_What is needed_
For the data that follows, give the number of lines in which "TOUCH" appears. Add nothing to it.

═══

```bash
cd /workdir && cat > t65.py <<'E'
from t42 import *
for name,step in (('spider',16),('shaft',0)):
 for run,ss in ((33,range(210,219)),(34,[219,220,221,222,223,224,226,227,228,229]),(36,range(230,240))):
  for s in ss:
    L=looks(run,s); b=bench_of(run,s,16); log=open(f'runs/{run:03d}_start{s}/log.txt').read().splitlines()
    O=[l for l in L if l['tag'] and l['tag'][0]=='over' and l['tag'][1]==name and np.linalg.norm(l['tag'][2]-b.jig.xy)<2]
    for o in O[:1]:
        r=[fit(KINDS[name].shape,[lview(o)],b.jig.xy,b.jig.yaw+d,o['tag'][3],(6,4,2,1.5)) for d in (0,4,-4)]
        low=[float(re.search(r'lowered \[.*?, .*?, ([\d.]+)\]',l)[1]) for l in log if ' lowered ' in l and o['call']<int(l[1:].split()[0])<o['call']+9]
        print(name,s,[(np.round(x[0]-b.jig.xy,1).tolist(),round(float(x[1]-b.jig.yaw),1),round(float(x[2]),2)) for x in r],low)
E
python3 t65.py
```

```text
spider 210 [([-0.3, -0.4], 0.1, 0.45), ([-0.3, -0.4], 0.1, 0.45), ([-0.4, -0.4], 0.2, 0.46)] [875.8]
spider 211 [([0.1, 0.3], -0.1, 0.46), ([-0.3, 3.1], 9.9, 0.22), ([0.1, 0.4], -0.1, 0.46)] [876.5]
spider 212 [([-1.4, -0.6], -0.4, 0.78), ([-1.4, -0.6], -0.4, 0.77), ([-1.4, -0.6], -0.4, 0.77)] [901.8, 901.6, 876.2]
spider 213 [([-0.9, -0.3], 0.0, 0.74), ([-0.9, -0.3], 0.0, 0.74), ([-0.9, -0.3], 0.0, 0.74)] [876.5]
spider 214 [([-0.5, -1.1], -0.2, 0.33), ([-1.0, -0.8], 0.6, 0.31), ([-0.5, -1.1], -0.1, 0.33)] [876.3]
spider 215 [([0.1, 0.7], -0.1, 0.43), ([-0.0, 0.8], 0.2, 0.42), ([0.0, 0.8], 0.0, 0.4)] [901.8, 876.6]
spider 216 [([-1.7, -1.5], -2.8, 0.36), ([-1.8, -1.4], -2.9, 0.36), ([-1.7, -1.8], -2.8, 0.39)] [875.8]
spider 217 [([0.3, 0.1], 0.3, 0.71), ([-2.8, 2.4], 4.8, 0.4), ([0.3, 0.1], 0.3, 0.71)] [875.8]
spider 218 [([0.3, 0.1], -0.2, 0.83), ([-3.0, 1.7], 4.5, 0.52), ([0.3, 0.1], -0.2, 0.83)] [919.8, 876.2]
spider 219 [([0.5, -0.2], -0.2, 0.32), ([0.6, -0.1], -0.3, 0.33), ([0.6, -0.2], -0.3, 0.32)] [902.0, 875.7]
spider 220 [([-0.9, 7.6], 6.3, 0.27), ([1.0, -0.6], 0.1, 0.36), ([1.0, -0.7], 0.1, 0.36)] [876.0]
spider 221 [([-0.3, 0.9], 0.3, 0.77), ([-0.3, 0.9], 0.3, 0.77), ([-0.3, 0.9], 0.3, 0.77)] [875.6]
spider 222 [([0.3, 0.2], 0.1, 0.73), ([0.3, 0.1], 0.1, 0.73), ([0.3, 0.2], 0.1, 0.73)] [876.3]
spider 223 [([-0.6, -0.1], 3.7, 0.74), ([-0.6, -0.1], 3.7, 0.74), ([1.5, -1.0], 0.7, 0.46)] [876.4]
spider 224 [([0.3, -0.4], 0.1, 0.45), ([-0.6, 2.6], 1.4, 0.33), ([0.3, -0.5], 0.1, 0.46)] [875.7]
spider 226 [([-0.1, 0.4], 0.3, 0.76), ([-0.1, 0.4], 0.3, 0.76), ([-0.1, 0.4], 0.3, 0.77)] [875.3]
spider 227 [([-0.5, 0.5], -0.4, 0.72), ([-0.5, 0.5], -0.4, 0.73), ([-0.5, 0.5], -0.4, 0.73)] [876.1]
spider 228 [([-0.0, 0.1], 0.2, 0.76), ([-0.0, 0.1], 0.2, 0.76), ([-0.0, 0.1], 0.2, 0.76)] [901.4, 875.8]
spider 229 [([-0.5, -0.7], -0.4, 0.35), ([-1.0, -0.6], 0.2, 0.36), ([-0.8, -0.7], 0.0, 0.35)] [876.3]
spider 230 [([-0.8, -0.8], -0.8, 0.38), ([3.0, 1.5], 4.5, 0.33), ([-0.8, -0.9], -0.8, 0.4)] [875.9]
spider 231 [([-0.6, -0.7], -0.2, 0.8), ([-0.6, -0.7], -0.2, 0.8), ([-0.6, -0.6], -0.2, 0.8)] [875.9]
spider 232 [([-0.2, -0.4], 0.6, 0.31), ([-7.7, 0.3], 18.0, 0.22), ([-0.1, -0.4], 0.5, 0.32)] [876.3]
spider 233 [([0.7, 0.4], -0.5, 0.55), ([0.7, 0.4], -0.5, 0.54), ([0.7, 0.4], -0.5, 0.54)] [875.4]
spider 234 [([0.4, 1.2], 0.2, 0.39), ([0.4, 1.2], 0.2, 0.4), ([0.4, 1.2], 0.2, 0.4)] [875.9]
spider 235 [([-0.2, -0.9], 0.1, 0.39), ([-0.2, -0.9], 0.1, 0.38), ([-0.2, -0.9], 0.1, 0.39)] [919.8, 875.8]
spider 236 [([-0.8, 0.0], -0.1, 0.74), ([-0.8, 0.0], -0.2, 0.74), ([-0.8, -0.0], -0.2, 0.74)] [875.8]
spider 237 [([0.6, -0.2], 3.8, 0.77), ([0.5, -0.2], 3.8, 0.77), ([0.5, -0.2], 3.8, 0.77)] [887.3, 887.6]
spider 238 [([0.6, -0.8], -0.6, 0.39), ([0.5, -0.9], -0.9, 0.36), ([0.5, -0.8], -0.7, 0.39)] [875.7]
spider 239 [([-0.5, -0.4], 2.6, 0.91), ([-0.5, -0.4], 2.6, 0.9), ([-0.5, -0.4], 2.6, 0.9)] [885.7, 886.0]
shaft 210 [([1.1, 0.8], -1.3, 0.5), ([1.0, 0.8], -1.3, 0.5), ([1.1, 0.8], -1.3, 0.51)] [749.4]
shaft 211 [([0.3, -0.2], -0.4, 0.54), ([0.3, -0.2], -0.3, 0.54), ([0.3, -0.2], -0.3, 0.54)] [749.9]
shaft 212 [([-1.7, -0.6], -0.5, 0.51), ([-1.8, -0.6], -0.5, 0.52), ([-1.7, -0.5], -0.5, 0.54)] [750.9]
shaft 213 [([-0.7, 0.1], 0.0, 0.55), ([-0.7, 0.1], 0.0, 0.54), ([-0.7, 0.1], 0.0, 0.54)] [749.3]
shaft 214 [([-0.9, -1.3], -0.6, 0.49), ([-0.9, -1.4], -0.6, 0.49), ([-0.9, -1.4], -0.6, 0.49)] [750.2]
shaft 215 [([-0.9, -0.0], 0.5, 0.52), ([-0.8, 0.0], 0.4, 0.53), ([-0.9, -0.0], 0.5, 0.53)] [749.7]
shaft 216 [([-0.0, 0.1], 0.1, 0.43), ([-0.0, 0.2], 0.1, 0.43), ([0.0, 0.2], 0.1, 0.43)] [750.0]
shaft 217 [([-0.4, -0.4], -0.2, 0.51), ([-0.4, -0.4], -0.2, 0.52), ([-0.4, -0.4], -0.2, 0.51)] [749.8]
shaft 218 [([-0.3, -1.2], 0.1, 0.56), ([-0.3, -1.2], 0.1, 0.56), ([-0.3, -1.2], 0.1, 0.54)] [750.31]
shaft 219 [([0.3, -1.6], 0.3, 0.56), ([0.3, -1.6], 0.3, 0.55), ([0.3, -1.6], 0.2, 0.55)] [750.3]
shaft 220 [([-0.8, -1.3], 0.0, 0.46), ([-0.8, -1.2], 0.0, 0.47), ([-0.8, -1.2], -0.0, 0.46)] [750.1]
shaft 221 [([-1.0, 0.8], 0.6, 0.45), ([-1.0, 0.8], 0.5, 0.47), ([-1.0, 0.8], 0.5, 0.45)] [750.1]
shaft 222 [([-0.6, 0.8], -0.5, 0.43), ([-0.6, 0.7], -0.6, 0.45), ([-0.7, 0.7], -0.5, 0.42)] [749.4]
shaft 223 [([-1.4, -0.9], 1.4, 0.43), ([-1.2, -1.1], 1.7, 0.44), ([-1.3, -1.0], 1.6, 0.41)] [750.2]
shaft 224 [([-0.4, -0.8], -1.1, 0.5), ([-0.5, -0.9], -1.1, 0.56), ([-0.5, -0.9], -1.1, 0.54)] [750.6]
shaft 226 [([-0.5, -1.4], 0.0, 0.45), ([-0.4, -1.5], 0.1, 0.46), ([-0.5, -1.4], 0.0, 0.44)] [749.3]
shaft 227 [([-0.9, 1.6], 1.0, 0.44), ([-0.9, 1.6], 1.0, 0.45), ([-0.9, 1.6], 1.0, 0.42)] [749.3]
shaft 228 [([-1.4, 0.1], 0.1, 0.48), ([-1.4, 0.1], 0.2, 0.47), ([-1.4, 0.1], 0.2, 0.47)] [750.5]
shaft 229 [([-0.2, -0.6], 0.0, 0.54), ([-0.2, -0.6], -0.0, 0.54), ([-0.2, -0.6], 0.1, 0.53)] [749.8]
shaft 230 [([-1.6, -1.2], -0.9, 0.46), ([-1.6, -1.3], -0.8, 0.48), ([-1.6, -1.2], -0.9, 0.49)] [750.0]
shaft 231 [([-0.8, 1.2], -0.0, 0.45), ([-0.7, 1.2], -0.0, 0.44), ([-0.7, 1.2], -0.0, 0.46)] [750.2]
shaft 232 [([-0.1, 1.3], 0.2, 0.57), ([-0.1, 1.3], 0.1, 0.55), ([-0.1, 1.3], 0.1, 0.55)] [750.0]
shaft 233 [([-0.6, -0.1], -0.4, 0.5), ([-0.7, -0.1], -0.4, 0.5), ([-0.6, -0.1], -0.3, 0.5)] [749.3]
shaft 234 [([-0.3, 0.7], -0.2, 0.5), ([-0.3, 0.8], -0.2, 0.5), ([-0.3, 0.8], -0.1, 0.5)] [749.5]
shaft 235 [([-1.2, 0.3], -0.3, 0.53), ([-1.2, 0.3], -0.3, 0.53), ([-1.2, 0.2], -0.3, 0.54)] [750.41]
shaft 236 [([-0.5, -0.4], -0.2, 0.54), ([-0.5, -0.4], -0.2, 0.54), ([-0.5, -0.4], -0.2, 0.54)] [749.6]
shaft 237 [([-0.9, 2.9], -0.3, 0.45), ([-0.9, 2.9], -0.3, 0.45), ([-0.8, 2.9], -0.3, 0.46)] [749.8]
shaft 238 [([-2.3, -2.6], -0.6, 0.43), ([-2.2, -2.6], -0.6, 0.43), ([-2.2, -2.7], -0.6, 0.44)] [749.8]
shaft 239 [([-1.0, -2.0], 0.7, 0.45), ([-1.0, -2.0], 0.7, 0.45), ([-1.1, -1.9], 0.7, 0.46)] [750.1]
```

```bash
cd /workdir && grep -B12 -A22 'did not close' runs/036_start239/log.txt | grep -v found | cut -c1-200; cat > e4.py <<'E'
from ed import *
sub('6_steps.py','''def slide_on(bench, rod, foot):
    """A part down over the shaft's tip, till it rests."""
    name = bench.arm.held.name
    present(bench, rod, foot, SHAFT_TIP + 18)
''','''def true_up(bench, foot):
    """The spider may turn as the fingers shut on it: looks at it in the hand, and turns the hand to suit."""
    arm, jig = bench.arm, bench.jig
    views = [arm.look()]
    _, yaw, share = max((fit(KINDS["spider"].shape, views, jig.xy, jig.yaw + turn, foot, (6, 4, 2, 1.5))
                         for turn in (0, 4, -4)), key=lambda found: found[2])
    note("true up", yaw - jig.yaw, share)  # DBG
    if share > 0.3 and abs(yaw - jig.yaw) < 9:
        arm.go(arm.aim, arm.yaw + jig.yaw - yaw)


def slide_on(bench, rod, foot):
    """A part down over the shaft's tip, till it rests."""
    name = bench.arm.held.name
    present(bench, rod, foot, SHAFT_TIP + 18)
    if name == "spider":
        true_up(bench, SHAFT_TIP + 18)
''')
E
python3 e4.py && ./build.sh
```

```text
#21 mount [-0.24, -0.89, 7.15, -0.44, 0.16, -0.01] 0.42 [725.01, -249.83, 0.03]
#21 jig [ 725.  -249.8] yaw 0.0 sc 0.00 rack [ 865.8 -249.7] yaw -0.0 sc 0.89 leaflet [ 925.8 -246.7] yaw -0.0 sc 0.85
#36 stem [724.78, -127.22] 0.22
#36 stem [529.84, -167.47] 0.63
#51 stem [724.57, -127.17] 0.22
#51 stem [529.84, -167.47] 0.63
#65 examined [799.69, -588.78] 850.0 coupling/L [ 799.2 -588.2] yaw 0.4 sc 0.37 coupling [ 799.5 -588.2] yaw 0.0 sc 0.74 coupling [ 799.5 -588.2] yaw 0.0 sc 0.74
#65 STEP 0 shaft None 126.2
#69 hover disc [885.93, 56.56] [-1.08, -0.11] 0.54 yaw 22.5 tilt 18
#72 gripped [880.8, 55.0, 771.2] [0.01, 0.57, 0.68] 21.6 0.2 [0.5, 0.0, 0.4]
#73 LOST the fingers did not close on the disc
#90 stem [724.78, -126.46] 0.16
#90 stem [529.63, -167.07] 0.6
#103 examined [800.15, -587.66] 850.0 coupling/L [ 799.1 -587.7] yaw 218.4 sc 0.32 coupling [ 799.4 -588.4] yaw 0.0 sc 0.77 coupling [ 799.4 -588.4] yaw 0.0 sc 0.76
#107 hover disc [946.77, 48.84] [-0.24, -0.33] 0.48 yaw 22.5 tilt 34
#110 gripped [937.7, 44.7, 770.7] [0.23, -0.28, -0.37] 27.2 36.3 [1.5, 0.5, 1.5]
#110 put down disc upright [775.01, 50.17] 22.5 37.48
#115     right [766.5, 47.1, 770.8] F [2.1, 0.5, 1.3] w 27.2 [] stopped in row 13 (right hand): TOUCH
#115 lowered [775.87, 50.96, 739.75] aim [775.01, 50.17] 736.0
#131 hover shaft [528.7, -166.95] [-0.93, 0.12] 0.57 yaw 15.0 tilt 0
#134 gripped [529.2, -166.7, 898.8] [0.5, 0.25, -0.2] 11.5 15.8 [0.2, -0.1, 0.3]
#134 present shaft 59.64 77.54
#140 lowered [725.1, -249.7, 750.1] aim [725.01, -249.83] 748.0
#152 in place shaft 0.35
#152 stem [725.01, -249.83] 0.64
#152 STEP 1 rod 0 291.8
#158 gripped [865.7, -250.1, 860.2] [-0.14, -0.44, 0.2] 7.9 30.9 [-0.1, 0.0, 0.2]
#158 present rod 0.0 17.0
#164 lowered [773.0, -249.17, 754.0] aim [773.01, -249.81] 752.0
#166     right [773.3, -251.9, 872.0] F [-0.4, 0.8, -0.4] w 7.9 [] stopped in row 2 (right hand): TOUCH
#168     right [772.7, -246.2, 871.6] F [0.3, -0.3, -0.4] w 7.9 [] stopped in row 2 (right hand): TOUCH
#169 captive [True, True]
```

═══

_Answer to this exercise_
3